XServe had 2-3 reasons to exist at launch - (1) it didn't require per-seat licensing for users, unlike Windows Server, Netware, commercial Unixes etc. which were the main server OSs at the time. (2) It supported Mac-friendly protocols like AFP file servers and standard SMTP/POP/IMAP email etc. whereas Netware and Windows then used proprietary protocols with often-patchy Mac clients. (3) Debatably, at the time, PPC was a better platform than Intel. It was certainly a distinction from x86 server hardware.
When XServe was dropped, Linux had taken a huge share of the server market, and you can't beat free, everybody was shifting to Web-based tech which would run on any old server on the one hand, while Macs had got a lot better at interacting with other platforms and AFP had been replaced by SMB (plus there was perfectly good AFP/TimeMachine support on Linux). PPC was a busted flush, and the Intel XServe was nothing to write home about hardware wise when cheap, commodity x86 kit could handle "serious" server jobs, while even cheaper NAS "appliances" could dp the basics in point-and-drool mode. Apple no longer had anything distinctive to offer. The much-mourned Airport/TimeCapsule products are similar: when launched they were about the only WiFi that "just worked" & supported AFP, TimeMachine etc. Now there are 101 perfectly good alternatives and the Mac is better at dealing with 3rd-party products anyway.

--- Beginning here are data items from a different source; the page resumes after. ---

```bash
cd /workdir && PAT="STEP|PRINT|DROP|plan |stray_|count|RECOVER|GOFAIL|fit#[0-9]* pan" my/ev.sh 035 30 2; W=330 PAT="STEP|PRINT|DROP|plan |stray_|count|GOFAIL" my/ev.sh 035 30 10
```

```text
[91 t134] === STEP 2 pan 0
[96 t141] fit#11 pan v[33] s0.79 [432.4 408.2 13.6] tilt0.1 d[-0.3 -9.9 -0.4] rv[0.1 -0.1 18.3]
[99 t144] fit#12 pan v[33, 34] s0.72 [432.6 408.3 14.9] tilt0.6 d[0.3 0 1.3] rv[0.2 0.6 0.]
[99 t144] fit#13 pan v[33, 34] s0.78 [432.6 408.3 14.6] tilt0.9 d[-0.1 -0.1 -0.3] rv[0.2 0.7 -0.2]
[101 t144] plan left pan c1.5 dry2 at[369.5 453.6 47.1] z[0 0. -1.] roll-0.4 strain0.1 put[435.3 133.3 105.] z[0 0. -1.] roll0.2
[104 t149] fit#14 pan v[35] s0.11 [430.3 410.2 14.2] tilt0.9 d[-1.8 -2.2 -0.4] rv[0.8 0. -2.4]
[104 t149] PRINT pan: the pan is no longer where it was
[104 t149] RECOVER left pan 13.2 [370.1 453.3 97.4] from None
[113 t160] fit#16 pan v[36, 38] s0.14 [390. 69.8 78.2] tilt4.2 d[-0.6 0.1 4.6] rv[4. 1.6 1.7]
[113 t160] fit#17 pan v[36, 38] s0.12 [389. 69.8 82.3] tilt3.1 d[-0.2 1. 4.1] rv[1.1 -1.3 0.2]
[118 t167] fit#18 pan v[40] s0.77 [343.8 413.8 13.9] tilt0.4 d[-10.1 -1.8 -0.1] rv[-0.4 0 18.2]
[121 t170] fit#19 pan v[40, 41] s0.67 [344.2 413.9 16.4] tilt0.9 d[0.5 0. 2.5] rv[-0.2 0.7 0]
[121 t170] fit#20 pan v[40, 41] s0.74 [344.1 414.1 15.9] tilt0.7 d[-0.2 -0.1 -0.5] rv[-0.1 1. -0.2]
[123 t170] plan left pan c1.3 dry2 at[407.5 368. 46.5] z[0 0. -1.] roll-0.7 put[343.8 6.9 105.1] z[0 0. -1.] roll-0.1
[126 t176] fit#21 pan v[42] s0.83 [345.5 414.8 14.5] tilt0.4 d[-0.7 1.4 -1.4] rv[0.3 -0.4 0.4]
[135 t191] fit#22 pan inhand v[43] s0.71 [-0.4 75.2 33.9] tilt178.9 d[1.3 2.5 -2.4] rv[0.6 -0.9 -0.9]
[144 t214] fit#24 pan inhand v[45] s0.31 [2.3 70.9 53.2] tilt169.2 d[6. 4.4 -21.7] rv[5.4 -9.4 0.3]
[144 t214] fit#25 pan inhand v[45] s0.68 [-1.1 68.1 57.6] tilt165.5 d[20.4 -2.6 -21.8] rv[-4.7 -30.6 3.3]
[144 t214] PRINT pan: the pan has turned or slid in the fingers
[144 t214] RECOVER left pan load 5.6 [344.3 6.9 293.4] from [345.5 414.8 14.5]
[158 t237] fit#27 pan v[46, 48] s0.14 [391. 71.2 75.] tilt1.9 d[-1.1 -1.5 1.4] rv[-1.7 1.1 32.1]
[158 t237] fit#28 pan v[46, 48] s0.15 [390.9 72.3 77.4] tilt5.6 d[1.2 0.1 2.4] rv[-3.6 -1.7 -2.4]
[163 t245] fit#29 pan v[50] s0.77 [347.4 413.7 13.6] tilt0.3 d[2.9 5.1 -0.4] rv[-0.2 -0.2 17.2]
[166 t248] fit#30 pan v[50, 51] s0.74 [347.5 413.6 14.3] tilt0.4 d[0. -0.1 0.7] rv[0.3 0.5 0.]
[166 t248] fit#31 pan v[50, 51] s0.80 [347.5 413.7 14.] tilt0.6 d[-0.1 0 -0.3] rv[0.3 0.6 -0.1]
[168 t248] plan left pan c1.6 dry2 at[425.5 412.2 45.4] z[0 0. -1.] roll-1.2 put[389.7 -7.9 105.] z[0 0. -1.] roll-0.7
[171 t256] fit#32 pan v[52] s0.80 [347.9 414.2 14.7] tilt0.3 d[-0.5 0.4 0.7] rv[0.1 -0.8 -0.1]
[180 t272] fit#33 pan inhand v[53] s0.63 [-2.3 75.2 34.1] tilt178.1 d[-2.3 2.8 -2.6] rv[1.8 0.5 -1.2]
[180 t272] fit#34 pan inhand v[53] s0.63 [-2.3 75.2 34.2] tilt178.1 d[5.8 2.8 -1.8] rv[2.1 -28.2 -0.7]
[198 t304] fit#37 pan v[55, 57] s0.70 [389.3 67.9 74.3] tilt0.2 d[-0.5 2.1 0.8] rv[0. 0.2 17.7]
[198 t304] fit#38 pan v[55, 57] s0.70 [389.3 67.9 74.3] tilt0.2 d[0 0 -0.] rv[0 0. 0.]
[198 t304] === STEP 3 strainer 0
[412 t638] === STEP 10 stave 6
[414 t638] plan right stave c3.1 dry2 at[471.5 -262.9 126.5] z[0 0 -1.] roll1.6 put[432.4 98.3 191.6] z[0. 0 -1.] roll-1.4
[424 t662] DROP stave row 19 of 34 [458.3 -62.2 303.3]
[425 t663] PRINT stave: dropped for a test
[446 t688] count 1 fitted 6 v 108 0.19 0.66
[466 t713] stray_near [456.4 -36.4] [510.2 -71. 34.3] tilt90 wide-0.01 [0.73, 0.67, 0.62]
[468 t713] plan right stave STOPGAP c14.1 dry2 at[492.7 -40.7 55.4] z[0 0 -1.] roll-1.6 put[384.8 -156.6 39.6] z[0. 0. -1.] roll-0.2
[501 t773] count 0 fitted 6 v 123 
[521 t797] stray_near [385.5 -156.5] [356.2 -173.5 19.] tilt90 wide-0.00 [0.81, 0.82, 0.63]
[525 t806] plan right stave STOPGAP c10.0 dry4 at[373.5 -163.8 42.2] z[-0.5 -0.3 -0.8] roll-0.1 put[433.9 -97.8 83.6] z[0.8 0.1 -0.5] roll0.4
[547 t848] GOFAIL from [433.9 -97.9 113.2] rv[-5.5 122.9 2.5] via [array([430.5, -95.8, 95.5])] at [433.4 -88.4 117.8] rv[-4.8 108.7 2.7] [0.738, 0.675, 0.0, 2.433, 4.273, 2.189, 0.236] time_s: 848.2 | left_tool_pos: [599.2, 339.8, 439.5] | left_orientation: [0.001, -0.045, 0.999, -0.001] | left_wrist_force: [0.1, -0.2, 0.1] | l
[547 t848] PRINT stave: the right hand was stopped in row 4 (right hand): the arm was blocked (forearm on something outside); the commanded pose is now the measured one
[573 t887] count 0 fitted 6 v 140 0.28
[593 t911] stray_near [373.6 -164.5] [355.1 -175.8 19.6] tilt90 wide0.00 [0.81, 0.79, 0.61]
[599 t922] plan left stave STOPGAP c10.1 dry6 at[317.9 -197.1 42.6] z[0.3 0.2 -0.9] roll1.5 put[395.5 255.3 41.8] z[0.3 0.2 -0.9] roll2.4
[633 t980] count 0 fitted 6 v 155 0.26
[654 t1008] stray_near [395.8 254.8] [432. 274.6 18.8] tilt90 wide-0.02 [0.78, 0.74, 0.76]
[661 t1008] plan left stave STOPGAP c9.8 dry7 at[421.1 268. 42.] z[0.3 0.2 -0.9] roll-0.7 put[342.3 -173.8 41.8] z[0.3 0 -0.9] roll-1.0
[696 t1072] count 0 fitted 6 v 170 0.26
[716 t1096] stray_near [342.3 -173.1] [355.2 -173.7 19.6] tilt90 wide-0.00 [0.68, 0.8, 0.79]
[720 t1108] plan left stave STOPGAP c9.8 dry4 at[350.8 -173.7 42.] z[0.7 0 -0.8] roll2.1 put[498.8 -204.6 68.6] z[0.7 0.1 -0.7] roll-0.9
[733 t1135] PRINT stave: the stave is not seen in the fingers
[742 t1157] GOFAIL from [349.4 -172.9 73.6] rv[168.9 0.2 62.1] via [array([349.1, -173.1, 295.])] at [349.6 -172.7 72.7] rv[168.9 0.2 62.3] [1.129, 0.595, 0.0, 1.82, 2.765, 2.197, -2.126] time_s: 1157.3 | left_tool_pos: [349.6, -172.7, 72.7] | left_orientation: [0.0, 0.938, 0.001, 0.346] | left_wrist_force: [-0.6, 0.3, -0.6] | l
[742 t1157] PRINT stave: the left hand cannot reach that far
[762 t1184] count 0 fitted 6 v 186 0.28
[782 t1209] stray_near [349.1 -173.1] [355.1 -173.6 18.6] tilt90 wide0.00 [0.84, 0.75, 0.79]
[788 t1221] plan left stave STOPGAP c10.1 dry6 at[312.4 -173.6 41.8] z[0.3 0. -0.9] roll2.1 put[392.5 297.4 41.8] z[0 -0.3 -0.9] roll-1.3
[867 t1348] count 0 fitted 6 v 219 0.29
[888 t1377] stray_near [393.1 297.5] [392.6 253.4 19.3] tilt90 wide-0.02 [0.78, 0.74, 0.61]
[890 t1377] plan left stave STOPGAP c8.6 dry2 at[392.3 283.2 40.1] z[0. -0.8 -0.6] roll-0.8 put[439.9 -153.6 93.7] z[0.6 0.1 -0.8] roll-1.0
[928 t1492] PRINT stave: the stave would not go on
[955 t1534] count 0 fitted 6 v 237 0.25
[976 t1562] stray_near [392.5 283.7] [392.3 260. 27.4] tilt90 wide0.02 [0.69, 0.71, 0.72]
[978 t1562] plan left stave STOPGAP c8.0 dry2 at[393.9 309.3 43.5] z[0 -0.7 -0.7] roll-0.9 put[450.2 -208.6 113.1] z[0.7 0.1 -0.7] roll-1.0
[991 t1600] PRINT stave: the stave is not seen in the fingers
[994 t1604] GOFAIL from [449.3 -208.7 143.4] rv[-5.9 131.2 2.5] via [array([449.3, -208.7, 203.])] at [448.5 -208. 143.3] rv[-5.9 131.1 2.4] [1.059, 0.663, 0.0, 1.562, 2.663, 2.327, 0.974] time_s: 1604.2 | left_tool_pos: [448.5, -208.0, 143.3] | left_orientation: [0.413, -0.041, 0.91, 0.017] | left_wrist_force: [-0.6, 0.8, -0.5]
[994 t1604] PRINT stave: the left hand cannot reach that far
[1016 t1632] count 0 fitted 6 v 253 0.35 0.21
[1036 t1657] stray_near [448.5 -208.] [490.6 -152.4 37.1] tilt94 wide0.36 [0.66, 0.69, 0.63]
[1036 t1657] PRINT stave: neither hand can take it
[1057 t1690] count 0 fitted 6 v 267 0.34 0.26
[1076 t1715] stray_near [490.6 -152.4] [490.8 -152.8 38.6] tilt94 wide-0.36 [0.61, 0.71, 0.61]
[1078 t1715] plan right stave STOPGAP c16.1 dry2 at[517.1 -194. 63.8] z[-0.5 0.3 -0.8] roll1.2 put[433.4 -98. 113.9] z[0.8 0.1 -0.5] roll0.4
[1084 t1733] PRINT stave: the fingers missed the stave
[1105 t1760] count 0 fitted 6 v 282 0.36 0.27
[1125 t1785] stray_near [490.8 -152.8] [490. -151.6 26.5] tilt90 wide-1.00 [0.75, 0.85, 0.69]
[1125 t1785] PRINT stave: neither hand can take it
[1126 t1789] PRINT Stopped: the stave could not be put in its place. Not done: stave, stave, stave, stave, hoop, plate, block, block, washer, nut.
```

iSight was important at the time when plug-in webcams - let alone Mac-compatible ones - were less common & needed FireWire or (on PCs) a PCI card. A few years later and USB 2, plug-and-play, no-driver webcams were 2-a-penny (plus, there was the continuing trend for laptops which tyoically had built-in cams). Again, not worth Apple having a product.
QuickTake - one of the first digital cameras and initailly successful - no fundamental problem with the product until the likes of Canon and Nikon belatedly join the party, at which point punters are obviously going to go for the "household name" associated with quality photography. Even Apple weren't the brand then that they are now. Plus, who knows whether Jobs would have needed to axe Quicktake, Newton etc. if Apple's finances hadn't been circling the drain when he took over? Had they had the cash, the smart solution would ave been to license a brand name (e.g. Sony were making cameras with Zeiss-branded lenses, Panasonic had licensed the Leica brand). Anyway, Apple had the last laugh when the iPhone and other smartphones all but wiped out the consumer photography market!